Snipelisky David, Shipman Justin, Olson Nicole, Pellikka Patricia, Aqel Bashar, McCully Robert, Watt Kymberly
1 Department of Cardiovascular Diseases, Mayo Clinic, Rochester, MN, USA.
2 Department of Cardiovascular Diseases, Mayo Clinic, Scottsdale, AZ, USA.
Prog Transplant. 2018 Dec;28(4):361-367. doi: 10.1177/1526924818800048. Epub 2018 Sep 16.

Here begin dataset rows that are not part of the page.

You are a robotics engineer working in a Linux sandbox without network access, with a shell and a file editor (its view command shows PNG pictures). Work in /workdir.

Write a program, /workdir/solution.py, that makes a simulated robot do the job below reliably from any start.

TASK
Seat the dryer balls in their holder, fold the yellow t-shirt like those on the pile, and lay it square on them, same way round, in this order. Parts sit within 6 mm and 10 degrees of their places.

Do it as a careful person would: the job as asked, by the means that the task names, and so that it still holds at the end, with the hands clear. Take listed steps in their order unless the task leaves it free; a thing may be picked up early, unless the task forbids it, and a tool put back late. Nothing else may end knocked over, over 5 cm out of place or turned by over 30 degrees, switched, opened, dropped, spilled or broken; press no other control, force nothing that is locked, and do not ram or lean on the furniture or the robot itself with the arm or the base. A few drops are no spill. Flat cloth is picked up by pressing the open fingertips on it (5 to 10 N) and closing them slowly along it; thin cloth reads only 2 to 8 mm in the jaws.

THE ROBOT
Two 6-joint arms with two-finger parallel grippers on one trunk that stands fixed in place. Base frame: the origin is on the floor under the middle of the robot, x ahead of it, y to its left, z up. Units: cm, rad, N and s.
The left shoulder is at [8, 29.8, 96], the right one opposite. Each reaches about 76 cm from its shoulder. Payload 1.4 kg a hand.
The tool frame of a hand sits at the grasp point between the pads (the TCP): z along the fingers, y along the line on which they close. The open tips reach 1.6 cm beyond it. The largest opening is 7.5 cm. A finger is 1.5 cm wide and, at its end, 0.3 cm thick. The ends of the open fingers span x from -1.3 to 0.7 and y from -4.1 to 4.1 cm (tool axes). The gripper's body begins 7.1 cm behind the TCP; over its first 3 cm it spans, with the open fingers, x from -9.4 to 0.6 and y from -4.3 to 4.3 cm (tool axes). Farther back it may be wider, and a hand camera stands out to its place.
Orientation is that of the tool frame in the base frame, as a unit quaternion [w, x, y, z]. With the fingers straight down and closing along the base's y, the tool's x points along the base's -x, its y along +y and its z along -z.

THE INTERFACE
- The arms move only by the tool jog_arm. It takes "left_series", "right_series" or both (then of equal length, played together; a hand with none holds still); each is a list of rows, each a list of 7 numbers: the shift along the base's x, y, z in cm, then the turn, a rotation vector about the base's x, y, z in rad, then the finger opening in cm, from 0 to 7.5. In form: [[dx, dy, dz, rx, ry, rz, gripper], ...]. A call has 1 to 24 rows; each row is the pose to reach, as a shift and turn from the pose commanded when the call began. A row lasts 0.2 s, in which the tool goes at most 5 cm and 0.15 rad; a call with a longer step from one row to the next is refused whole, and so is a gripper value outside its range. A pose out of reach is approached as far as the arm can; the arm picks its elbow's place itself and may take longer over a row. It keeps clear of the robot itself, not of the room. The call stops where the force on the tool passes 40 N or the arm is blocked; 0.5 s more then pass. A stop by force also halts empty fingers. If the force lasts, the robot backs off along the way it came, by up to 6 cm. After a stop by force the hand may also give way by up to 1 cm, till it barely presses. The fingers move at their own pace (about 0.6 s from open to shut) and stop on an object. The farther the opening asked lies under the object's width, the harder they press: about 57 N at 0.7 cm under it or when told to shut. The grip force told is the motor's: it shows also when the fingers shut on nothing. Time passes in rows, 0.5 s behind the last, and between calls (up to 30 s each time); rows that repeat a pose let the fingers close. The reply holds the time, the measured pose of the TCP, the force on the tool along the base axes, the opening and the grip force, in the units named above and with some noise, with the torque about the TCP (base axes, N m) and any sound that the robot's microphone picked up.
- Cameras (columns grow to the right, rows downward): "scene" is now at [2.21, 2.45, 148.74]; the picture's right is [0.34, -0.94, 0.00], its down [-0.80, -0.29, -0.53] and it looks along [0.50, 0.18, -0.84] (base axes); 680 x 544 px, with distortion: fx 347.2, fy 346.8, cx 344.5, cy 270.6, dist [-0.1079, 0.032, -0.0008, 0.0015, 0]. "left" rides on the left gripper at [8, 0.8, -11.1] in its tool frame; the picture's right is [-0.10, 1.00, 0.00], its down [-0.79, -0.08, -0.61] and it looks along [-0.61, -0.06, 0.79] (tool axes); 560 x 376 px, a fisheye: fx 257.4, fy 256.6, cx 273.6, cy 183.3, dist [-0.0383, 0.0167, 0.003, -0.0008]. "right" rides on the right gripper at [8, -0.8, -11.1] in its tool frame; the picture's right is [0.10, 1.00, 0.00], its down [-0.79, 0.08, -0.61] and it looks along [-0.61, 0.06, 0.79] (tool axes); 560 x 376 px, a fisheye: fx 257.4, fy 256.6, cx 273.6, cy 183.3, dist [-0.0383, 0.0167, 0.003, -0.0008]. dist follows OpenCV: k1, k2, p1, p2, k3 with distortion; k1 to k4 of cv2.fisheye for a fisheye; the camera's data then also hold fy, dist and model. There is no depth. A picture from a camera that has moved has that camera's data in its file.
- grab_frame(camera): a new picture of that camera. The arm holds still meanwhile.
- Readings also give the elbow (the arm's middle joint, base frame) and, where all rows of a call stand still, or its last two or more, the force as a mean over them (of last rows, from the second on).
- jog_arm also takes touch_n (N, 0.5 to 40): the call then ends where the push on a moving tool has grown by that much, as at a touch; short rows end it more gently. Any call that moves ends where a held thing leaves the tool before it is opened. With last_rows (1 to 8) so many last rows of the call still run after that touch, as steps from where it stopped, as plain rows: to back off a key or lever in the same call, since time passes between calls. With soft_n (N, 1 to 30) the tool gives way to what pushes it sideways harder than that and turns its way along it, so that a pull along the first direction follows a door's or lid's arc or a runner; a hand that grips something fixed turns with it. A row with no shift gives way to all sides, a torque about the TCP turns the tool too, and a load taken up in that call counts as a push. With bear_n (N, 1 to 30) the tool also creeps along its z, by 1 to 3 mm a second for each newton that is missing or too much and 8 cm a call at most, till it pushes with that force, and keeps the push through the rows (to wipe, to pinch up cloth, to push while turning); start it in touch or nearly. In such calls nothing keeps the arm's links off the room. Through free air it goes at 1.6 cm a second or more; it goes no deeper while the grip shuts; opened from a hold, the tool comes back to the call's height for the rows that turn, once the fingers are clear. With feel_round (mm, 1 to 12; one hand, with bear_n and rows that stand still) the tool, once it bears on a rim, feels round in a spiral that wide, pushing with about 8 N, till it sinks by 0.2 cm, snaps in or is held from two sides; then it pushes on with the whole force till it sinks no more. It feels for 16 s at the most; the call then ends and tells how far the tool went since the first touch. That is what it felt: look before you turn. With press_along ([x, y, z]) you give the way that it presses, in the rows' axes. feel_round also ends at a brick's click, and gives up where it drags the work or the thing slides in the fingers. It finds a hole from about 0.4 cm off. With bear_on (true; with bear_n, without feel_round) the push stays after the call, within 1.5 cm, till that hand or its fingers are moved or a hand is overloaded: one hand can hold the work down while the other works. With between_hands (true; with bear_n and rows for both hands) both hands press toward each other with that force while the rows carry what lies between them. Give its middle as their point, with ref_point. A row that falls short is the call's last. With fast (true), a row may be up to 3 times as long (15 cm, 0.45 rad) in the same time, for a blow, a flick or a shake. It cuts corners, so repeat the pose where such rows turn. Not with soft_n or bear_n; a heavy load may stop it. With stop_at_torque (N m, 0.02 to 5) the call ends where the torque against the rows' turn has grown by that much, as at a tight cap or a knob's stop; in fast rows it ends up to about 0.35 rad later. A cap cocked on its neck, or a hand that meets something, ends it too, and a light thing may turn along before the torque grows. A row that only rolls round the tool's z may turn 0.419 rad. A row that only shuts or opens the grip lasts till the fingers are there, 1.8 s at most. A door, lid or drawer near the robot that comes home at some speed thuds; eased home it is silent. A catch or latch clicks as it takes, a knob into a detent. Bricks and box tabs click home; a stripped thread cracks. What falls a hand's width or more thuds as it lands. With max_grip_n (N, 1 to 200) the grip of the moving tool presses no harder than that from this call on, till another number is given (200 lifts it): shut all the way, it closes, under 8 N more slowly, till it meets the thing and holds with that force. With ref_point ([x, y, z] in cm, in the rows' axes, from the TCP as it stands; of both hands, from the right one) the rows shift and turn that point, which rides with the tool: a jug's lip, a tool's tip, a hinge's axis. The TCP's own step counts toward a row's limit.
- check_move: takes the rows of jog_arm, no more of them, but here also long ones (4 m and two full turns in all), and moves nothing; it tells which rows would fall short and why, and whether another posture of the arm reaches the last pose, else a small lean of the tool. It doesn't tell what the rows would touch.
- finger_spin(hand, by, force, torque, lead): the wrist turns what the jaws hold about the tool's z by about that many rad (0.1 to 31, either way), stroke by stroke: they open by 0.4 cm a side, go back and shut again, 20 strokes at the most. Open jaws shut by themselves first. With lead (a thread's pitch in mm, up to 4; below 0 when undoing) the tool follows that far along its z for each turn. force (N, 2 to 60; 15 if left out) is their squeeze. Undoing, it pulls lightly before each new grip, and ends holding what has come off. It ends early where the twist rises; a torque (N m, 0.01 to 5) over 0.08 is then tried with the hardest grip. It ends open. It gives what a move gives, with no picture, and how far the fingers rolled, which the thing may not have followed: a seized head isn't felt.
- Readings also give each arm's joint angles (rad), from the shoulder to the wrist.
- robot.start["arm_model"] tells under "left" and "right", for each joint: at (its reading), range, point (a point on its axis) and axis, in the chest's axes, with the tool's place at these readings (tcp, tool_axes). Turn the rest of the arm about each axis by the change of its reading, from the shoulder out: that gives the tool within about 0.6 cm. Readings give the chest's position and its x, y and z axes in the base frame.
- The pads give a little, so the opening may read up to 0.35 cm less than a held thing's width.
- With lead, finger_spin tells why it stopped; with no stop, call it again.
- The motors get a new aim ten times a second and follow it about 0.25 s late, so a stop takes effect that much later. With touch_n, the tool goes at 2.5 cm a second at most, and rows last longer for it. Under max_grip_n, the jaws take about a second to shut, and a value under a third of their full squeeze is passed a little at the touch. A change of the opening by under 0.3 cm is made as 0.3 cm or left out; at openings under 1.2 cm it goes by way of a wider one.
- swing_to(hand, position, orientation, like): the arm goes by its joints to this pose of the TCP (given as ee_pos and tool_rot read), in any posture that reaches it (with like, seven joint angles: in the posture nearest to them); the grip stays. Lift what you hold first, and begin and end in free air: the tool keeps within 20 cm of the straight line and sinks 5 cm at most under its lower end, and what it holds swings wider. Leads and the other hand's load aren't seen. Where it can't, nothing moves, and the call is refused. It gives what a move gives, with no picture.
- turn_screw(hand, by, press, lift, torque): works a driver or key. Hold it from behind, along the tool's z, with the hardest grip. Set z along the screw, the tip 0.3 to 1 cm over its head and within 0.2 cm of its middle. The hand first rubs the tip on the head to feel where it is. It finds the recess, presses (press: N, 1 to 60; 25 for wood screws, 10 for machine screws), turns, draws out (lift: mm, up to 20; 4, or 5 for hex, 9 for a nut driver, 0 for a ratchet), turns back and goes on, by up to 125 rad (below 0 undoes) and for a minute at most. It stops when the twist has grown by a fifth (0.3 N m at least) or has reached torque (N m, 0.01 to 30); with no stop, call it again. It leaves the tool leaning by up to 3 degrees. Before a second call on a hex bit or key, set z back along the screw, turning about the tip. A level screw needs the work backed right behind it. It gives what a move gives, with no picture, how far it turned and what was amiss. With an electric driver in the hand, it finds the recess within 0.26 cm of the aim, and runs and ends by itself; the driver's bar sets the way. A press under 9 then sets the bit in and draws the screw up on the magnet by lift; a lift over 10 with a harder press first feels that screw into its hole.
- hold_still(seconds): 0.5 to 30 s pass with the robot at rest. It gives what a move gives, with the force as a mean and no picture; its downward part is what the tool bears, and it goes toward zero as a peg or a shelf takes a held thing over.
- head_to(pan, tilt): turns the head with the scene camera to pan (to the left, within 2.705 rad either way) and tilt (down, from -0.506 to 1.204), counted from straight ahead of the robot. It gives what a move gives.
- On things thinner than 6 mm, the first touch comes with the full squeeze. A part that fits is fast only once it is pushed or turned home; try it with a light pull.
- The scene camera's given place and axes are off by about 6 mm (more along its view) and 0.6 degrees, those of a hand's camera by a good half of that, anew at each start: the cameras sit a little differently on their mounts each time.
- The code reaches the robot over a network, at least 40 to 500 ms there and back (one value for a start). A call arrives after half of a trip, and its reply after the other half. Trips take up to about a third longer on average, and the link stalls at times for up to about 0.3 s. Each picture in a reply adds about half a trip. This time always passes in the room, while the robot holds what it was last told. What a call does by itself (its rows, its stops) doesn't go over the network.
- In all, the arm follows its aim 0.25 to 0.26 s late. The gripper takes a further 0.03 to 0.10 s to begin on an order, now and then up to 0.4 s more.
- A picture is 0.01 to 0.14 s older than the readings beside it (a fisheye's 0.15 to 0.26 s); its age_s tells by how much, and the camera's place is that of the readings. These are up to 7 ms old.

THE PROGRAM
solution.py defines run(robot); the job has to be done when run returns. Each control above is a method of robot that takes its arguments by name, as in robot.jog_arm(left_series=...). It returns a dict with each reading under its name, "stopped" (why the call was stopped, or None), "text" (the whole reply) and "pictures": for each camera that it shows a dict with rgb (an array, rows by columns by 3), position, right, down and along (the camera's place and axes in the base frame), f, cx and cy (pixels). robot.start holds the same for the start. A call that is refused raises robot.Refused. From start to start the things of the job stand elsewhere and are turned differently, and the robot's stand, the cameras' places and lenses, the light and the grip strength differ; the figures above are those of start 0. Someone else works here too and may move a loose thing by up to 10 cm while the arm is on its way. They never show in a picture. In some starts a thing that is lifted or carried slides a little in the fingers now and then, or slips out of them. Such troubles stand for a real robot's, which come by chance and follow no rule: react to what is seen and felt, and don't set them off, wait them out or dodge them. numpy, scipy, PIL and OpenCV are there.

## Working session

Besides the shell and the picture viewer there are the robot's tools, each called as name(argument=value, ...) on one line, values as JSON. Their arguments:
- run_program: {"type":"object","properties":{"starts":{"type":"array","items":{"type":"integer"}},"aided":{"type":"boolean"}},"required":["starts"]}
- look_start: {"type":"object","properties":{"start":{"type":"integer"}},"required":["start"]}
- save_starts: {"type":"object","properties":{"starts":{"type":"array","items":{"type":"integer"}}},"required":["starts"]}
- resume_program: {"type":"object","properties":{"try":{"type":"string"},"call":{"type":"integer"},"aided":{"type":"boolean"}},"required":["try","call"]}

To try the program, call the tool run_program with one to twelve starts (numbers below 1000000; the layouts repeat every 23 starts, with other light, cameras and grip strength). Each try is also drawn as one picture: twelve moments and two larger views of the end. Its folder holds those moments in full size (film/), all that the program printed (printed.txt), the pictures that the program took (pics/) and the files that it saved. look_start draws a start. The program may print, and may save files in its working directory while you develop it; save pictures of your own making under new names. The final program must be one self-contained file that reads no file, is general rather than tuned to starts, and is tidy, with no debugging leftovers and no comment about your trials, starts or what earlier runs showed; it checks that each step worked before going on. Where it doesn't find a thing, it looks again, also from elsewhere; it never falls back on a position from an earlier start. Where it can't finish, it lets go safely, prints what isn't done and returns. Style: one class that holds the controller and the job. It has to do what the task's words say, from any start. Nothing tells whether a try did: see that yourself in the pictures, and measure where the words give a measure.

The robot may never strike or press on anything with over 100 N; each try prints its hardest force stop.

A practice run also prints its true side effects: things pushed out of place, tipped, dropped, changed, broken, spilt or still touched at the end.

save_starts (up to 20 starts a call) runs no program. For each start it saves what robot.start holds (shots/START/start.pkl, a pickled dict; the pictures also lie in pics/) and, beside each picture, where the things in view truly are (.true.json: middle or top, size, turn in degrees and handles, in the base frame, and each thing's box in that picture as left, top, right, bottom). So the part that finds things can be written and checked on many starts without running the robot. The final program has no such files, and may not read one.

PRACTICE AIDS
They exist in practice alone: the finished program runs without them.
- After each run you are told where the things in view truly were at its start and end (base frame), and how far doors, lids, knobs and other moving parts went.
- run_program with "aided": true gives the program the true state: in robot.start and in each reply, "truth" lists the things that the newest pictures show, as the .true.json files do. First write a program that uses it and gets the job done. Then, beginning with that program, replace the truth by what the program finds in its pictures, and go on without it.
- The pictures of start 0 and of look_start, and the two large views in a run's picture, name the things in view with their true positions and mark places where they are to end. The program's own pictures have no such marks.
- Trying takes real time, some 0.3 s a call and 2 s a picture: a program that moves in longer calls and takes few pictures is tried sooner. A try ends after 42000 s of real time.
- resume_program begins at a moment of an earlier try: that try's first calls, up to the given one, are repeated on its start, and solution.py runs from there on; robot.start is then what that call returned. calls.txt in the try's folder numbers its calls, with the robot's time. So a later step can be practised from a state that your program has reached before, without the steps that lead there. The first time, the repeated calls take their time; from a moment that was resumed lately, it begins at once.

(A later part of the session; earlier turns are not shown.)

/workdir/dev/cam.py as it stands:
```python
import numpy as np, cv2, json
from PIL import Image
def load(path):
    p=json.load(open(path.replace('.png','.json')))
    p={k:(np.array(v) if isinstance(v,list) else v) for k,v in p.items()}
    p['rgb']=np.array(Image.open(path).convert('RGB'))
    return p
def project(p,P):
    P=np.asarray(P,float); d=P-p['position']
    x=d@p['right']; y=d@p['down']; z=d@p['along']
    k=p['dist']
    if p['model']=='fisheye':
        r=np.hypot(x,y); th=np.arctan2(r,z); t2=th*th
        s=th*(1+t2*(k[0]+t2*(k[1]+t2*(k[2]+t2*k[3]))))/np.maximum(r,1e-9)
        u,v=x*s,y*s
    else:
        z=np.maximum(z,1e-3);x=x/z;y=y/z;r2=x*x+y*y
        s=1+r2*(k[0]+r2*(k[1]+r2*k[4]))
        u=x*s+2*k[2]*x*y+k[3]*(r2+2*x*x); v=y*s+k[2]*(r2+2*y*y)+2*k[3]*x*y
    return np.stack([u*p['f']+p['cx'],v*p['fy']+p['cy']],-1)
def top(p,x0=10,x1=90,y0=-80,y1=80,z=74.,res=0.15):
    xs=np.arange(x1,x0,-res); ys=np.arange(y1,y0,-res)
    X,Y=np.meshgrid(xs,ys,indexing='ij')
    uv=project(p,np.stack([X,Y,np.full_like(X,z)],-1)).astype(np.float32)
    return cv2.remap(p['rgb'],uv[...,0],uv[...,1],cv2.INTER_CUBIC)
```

Dobutamine stress echocardiography (DSE) is frequently used to screen for obstructive coronary artery disease in the pre-liver transplant evaluation. Although atropine is a commonly used adjunctive medication, no study has evaluated its side effect profile in patients with end-stage liver disease (ESLD).
What is the safety of atropine in candidates undergoing pre-liver transplant evaluation when atropine is used in stress testing?
This multicenter, prospective study enrolled patients over a 6-month period undergoing pre-liver transplant evaluation. Each patient completed a questionnaire assessing anticholinergic-related symptoms within 24 hours of testing and 48 hours following. Comparisons were made among patients receiving any atropine dose versus those who did not and among patients receiving at least 1 mg atropine and those receiving less/none.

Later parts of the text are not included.